Peu après la démission de Gonzalez eut lieu la première rencontre entre Anguita et le nouveau secrétaire général du PSOE pour tenter de réaliser un "front commun face à la politique du gouvernement du Parti Populaire". A l'issue de cette rencontre, le dirigeant de la Gauche Unie parla d'une "nouvelle atmosphère", du "début d'une nouvelle étape", précisant que "l'exemple français était une référence". Mais en même temps l'exécutif du Parti Socialiste conseillait de ne pas généraliser les alliances avec IU. Un ex-ministre socialiste, Borell, affirmait qu'il pensait que c'était une erreur que le PSOE fasse d'Anguita le centre de son dialogue avec IU, précisant que le PSOE "devait offrir un nouveau discours (...) à des gens de sensibilité progressiste qui avaient voté IU parce qu'ils étaient déçus de certains comportements socialistes".

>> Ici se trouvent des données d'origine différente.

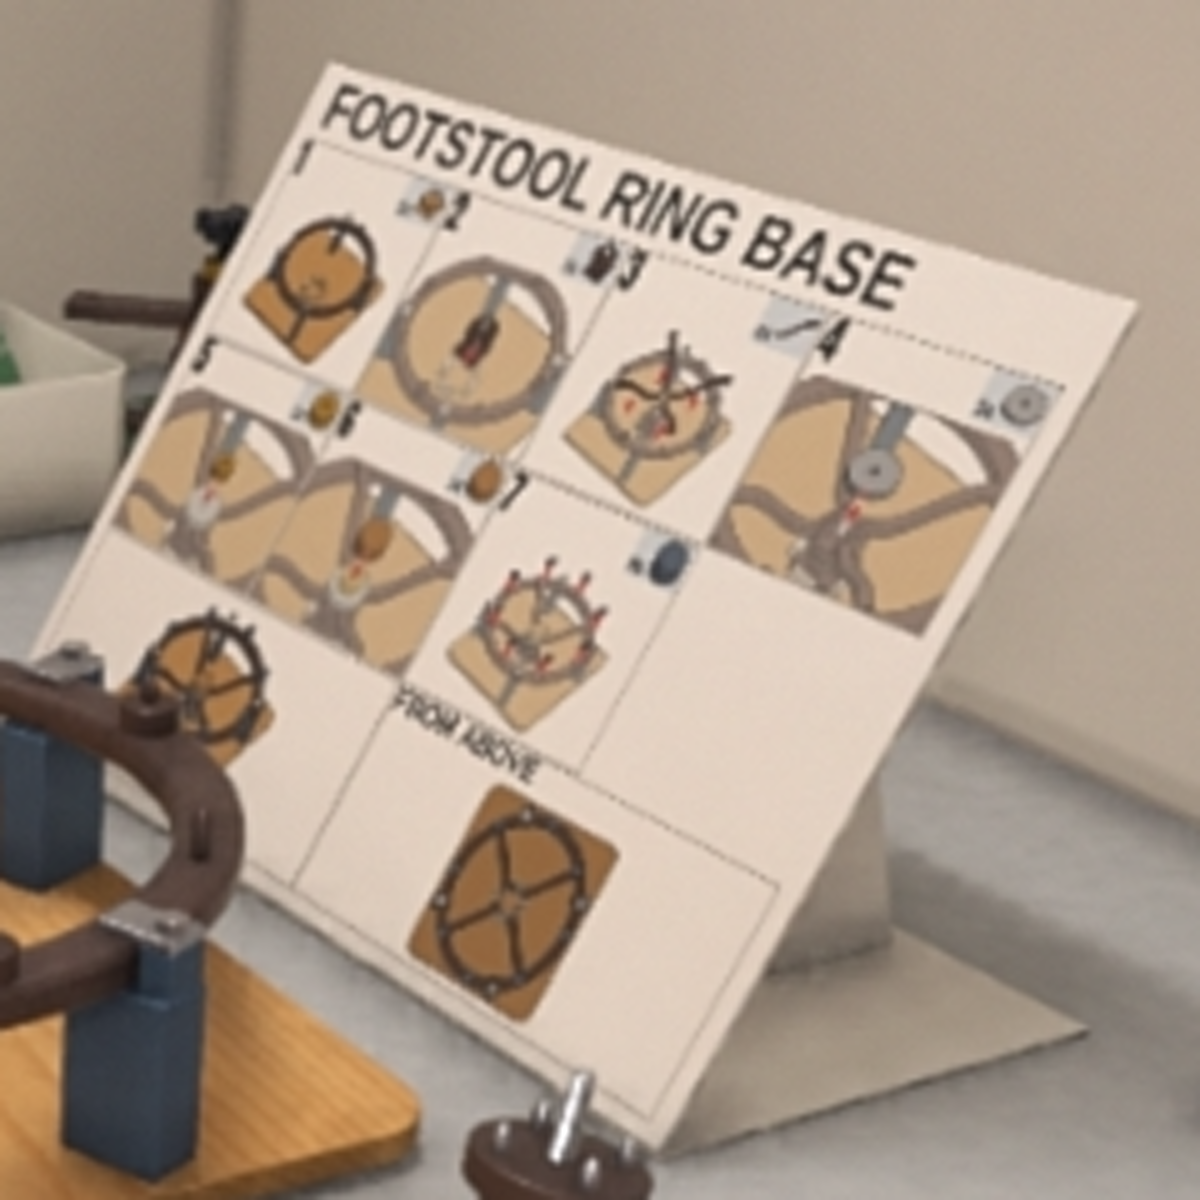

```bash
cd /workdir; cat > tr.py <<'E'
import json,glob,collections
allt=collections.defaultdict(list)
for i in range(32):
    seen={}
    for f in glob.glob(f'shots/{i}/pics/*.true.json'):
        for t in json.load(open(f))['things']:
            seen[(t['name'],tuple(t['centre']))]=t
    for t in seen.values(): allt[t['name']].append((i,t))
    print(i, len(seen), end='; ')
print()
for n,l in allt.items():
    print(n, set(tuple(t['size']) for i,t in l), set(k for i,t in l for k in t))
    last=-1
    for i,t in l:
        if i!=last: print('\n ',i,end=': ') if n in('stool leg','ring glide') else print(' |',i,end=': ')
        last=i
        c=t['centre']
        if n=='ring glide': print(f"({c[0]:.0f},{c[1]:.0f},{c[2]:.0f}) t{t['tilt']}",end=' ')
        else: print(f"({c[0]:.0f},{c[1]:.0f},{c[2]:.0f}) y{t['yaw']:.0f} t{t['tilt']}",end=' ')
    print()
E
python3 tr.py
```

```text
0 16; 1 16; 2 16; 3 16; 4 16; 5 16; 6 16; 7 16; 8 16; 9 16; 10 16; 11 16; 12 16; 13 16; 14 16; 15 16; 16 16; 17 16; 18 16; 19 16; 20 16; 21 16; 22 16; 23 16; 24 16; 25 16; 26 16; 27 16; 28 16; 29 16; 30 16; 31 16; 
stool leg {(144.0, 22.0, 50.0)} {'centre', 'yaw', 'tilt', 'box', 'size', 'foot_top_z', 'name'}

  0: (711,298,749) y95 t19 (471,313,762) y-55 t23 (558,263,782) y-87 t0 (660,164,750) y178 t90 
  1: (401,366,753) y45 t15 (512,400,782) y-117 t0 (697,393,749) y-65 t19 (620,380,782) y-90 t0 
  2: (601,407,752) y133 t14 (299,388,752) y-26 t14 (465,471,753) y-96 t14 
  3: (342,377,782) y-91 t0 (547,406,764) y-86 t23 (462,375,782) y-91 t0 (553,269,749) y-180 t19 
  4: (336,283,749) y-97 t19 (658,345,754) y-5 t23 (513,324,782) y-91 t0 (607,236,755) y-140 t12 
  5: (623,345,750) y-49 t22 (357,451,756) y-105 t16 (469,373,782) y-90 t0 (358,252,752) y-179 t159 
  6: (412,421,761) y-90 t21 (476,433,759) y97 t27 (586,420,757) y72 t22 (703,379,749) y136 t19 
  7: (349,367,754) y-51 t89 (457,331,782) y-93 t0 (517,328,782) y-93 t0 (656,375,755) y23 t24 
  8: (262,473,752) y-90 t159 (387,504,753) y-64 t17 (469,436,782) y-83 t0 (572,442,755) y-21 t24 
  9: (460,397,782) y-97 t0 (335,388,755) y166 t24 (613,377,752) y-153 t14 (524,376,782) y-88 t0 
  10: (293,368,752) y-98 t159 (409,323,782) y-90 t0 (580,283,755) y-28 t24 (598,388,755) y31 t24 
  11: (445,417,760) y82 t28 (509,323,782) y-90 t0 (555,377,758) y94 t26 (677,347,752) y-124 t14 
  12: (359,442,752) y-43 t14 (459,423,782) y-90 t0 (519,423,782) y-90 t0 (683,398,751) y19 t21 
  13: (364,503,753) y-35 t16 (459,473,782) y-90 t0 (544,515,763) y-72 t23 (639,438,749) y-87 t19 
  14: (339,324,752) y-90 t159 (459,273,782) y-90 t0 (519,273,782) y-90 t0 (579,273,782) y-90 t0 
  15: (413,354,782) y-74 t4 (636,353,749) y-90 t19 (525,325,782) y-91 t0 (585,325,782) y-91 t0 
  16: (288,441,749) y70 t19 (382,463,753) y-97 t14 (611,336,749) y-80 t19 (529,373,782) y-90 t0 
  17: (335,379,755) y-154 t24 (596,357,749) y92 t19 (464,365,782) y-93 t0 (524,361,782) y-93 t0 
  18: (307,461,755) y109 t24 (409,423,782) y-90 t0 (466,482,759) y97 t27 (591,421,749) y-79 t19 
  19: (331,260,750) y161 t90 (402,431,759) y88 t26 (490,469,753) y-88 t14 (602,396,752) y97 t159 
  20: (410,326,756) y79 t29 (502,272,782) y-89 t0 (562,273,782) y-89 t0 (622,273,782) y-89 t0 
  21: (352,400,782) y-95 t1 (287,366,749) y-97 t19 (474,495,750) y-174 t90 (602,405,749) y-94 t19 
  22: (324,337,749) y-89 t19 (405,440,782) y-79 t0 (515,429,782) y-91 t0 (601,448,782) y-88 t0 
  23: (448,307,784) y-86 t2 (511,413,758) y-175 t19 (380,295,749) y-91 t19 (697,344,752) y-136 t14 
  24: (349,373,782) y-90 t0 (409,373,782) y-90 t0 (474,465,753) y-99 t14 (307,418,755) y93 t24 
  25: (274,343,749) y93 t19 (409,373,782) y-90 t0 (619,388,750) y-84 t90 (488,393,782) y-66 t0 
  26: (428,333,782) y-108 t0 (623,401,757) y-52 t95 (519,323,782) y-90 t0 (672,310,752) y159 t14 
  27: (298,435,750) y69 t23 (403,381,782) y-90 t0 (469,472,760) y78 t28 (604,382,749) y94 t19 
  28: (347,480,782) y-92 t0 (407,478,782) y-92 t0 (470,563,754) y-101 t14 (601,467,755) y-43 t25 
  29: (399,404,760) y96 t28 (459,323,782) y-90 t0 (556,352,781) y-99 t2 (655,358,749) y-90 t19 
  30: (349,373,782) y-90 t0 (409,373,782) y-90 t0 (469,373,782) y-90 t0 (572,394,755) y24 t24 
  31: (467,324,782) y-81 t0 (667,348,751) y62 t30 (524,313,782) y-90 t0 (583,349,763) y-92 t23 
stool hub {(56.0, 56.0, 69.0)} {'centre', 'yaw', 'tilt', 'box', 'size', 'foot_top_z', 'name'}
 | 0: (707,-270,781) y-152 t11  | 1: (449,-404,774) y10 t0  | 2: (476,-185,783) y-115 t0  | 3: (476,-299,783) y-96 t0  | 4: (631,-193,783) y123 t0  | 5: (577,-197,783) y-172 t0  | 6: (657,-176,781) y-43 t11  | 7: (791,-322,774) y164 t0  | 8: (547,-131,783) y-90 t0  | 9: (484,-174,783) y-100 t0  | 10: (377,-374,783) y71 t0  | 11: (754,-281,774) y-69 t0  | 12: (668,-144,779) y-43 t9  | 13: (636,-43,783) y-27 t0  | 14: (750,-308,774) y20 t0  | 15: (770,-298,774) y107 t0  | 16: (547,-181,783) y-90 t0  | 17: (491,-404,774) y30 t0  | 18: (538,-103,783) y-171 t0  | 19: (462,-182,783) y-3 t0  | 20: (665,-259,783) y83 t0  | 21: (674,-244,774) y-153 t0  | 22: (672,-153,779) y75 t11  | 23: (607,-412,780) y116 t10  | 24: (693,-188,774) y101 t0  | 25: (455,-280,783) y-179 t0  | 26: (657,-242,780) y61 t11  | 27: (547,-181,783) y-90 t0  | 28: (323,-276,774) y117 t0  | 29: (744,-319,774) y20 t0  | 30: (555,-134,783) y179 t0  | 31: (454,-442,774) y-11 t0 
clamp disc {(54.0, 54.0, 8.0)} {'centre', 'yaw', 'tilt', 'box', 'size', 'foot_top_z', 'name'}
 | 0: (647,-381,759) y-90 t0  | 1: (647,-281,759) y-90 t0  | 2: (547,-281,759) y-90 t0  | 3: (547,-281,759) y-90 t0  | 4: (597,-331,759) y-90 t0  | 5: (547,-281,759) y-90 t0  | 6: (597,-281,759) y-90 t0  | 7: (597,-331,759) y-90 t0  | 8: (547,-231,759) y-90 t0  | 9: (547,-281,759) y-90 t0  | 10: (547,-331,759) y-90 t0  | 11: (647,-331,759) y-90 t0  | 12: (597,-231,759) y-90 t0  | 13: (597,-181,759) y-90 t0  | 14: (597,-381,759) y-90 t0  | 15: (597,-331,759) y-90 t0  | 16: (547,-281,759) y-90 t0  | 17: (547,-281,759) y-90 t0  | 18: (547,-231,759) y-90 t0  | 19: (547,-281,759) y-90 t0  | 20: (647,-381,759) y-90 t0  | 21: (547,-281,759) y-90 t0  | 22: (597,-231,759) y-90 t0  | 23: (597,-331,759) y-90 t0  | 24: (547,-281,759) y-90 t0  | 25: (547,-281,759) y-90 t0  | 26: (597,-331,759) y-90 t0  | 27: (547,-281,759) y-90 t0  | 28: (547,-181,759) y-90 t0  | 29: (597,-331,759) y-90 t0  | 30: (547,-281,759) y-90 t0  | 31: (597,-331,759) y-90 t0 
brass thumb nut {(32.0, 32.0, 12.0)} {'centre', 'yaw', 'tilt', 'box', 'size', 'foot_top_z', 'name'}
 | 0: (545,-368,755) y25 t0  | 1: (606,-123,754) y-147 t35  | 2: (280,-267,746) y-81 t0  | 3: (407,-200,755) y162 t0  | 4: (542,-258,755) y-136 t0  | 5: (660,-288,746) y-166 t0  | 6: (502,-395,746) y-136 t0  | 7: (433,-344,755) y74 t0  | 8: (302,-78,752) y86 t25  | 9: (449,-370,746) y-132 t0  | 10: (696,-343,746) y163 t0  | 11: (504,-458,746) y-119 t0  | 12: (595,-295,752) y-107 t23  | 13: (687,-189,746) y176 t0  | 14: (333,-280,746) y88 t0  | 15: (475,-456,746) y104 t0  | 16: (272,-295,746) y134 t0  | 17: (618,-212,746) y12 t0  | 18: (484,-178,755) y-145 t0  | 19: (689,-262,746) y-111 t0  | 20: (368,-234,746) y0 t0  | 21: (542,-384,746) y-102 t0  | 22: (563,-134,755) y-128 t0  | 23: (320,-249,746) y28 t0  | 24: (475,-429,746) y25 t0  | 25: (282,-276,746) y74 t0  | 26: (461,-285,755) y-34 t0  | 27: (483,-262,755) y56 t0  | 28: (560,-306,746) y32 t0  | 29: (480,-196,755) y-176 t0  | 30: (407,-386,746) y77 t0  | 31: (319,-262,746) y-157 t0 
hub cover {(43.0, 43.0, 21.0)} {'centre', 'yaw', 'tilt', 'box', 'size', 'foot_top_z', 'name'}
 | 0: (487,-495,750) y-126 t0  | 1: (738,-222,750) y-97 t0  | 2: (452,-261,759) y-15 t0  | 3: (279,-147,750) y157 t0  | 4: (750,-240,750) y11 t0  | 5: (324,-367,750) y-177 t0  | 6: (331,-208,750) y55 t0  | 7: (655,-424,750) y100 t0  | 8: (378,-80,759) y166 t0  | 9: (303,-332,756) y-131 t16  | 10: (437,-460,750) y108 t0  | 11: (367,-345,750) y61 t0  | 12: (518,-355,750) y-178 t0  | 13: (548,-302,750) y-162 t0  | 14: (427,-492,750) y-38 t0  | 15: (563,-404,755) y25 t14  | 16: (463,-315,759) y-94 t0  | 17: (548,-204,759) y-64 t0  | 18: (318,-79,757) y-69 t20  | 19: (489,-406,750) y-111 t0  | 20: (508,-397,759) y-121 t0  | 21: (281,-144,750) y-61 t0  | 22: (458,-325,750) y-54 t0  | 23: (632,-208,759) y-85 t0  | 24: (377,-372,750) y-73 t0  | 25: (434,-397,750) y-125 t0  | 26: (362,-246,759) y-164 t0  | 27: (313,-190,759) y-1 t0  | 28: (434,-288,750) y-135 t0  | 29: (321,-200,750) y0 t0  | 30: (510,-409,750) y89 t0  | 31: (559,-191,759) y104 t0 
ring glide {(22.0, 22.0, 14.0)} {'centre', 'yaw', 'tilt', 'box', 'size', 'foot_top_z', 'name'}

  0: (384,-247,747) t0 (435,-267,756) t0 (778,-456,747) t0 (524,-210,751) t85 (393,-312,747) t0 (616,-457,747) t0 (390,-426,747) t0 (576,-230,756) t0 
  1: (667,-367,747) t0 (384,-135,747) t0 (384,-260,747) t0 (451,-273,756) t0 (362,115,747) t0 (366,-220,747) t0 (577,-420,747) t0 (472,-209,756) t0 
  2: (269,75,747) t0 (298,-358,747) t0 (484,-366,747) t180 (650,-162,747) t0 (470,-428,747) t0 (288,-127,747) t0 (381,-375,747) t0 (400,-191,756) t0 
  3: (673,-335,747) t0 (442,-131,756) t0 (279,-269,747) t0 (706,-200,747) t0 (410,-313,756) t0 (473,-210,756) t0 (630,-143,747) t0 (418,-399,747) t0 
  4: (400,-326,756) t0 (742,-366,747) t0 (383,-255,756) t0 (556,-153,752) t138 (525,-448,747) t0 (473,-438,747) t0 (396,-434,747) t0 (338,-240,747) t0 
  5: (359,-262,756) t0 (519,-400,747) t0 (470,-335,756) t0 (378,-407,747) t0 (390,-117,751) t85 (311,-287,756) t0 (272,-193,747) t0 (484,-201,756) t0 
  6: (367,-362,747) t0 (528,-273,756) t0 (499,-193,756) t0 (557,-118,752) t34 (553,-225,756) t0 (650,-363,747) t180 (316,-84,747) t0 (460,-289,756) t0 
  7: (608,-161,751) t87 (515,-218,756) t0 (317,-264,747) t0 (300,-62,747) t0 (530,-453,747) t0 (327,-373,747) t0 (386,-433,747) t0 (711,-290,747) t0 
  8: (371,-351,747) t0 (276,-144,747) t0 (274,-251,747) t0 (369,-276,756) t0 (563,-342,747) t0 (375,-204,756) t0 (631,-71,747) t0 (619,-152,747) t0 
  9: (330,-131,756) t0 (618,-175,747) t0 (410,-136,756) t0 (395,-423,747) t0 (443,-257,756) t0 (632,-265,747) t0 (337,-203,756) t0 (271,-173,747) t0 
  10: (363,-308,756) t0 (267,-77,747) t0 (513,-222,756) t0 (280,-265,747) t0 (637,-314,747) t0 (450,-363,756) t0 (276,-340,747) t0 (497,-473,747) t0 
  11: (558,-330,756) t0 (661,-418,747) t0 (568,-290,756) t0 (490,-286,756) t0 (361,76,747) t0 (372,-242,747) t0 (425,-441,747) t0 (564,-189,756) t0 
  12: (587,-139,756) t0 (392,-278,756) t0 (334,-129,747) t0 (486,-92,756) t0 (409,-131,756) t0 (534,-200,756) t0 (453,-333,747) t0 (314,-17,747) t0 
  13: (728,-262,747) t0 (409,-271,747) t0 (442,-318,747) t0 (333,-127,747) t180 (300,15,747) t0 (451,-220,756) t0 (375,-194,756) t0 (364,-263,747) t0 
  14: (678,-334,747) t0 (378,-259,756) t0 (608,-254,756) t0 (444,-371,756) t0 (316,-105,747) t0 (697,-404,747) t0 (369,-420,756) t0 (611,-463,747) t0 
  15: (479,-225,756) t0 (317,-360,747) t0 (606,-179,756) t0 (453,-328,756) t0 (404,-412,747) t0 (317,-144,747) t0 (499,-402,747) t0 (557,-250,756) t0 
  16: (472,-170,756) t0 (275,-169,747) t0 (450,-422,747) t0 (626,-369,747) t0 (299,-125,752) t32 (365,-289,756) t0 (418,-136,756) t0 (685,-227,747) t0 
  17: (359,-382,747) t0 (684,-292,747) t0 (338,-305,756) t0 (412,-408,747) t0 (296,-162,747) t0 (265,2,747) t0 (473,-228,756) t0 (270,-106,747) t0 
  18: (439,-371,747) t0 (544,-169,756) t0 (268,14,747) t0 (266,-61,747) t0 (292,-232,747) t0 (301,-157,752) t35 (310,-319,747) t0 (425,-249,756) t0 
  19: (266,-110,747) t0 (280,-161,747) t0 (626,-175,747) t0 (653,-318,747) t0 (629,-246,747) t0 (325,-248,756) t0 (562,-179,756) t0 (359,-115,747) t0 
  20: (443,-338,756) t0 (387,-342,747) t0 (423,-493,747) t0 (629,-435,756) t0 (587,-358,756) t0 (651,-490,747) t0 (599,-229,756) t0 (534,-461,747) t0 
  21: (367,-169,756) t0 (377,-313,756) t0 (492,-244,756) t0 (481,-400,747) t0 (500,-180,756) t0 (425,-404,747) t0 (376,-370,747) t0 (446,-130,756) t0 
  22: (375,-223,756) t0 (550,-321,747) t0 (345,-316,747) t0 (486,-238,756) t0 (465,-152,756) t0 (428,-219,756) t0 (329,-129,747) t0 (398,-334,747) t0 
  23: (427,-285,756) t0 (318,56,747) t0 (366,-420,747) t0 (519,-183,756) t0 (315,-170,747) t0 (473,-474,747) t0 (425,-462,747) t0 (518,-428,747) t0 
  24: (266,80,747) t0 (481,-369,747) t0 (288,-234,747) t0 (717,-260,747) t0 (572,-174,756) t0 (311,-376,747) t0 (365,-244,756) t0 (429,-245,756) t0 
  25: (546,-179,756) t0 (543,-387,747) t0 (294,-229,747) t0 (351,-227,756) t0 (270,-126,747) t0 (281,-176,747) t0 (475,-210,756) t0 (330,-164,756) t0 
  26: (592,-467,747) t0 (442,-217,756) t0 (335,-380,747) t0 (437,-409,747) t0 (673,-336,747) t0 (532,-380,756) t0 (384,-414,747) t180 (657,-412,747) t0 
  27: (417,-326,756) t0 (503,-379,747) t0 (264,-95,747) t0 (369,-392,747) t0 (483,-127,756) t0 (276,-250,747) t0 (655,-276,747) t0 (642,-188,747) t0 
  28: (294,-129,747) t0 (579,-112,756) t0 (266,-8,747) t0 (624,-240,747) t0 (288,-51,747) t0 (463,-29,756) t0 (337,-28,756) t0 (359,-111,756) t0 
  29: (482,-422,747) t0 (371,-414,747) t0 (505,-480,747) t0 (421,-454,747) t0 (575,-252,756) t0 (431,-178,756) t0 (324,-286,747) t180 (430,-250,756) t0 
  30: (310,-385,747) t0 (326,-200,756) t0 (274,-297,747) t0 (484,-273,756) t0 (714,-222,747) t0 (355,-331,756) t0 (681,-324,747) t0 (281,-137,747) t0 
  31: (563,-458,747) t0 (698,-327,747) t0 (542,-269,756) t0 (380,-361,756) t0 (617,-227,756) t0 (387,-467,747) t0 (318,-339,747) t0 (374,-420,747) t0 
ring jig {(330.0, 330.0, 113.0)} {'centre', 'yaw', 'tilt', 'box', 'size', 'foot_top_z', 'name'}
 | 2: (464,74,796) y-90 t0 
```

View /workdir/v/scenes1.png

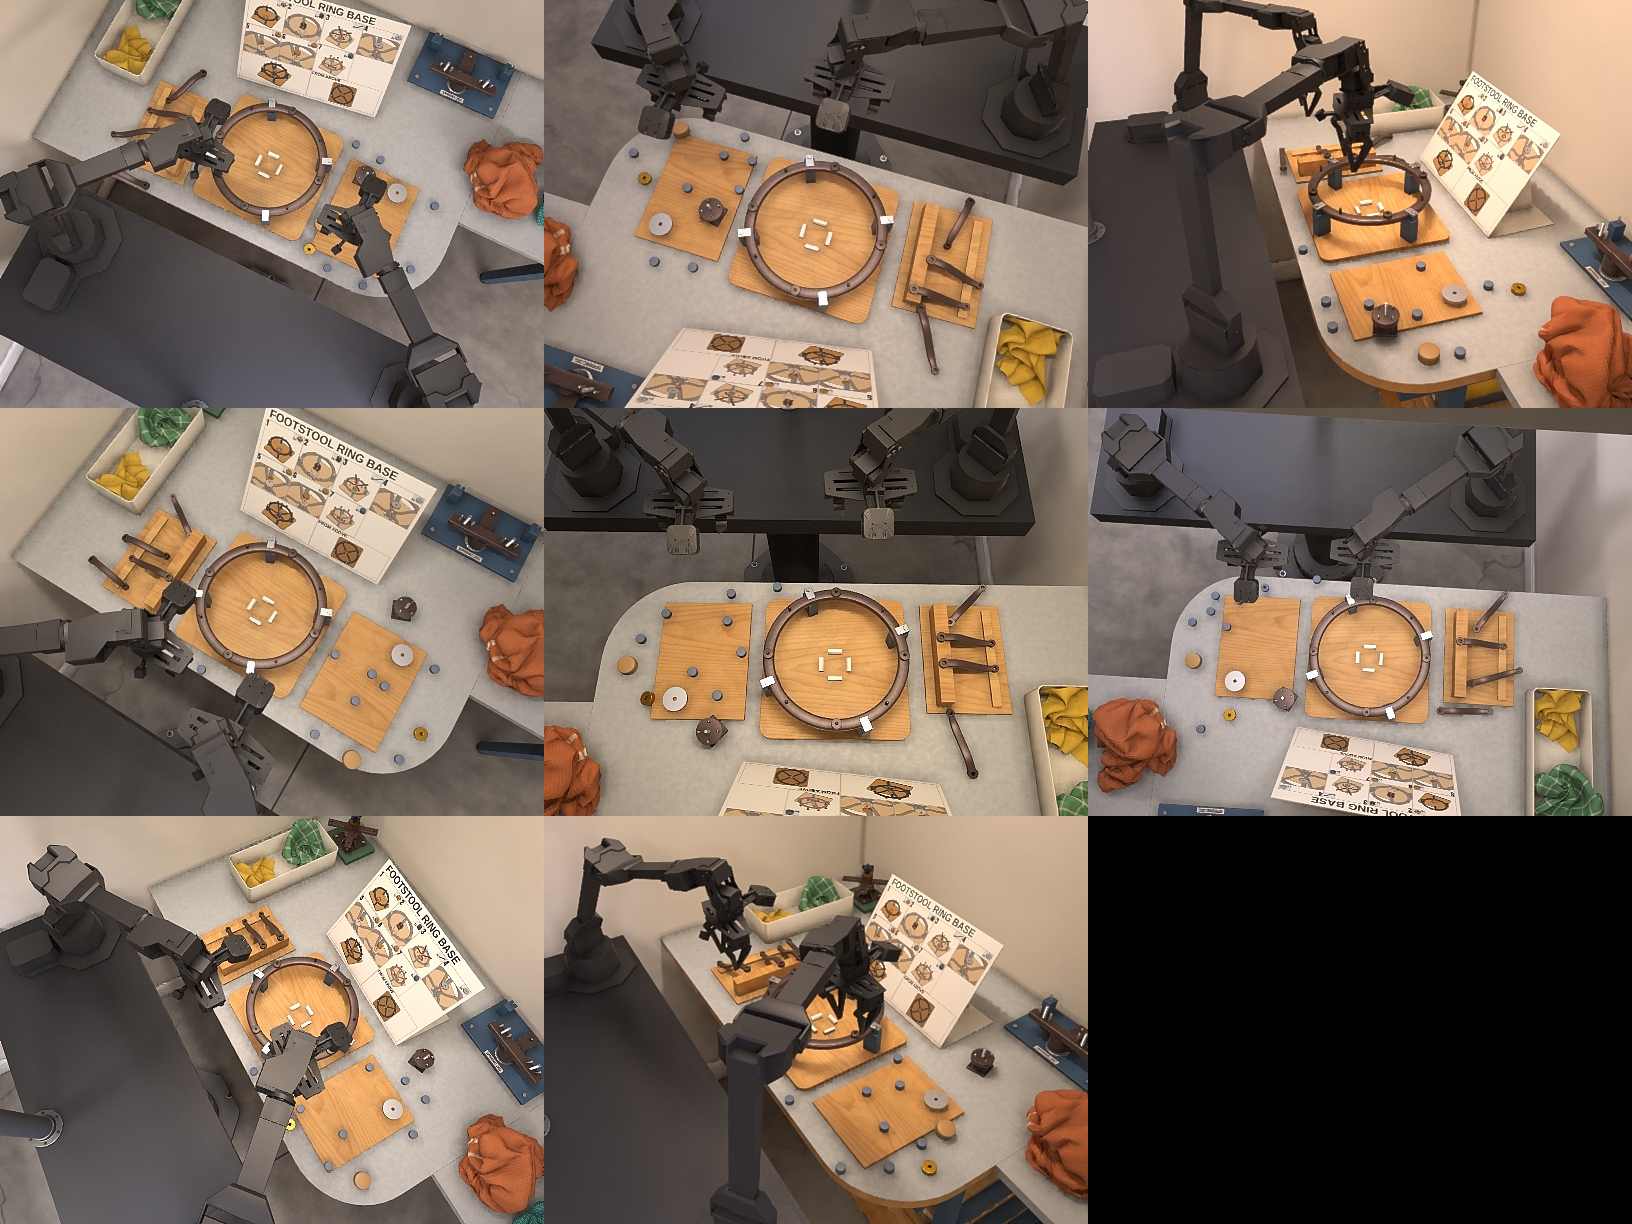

Pour Almunia lui-même, le PSOE devait utiliser "sa propre liberté de choisir ses interlocuteurs dans les différents secteurs qui composent IU". Et passant des paroles aux actes, la branche catalane du Parti Socialiste signa, en août de cette année, un Programme Commun avec Initiative pour la Catalogne (formation qui était membre de IU à l'échelle nationale), tout en maintenant des listes séparées en vue des futures élections en Catalogne. Son projet était de "constituer une nouvelle majorité alternative dans le parlement catalan" face au dirigeant de la droite nationaliste Pujol. Quelques mois auparavant le Parti Socialiste avait signé avec la Gauche Unie de Galice un accord électoral comportant la mise en place de listes communes pour les élections régionales de Galice d'octobre 1997 qui viennent de se dérouler.

Comme on le voit l'enjeu de toutes ces rivalités et de toutes ces manoeuvres était de rechercher les moyens d'attirer à soi l'électorat de la gauche, mais non de réagir contre les attaques que subissent les travailleurs, attaques qui continuent de se multiplier.

Pour la direction nationale de IU (celle du PCE), le problème réside dans le fait que le PSOE veut "consolider un système bipartite" qui cantonnerait le PCE dans une situation marginale. Et pour le moment, la direction du PCE estime avoir besoin de maintenir son identité, d'apparaître comme "une gauche non subordonnée". Pour réaffirmer son propre rôle indépendant, la direction de IU n'a pas hésité à voter certaines lois présentées par le gouvernement de droite. Mais cette politique se situe aussi dans la perspective de réaliser à terme et dans un meilleur rapport de forces, un accord avec le PSOE.

Au-delà des manoeuvres électoralistes, la direction de IU n'a rien de nouveau à offrir à ses militants sauf de "parier sur l'unité avec le centre-droit". Mais n'est-ce pas justement là ce que dit le PSOE ?

Ni le PCE et la majorité d'Izquierda Unida, ni les dissidents de cette coalition, ni le Parti Socialiste, ne misent sur une politique qui viserait à s'attaquer au véritable problème qui se pose à la classe ouvrière : celui des énormes profits que le patronat réalise au prix d'un développement toujours plus important du chômage et de la dégradation des conditions de vie des travailleurs. Ils ne misent pas non plus sur le fait qu'il faut préparer les travailleurs à s'opposer aux attaques du gouvernement et du patronat.

C'est pourtant bien l'important, bien loin des petites querelles qui agitent le monde de ceux qui ont vu dans IU le moyen de réaliser leurs ambitions politiques, ou de ceux qui, parce qu'ils confondent la nécessaire recherche de l'unité de la classe ouvrière dans la lutte avec les combines de politiciens douteux, ont placé leurs espoirs dans ce regroupement purement électoraliste.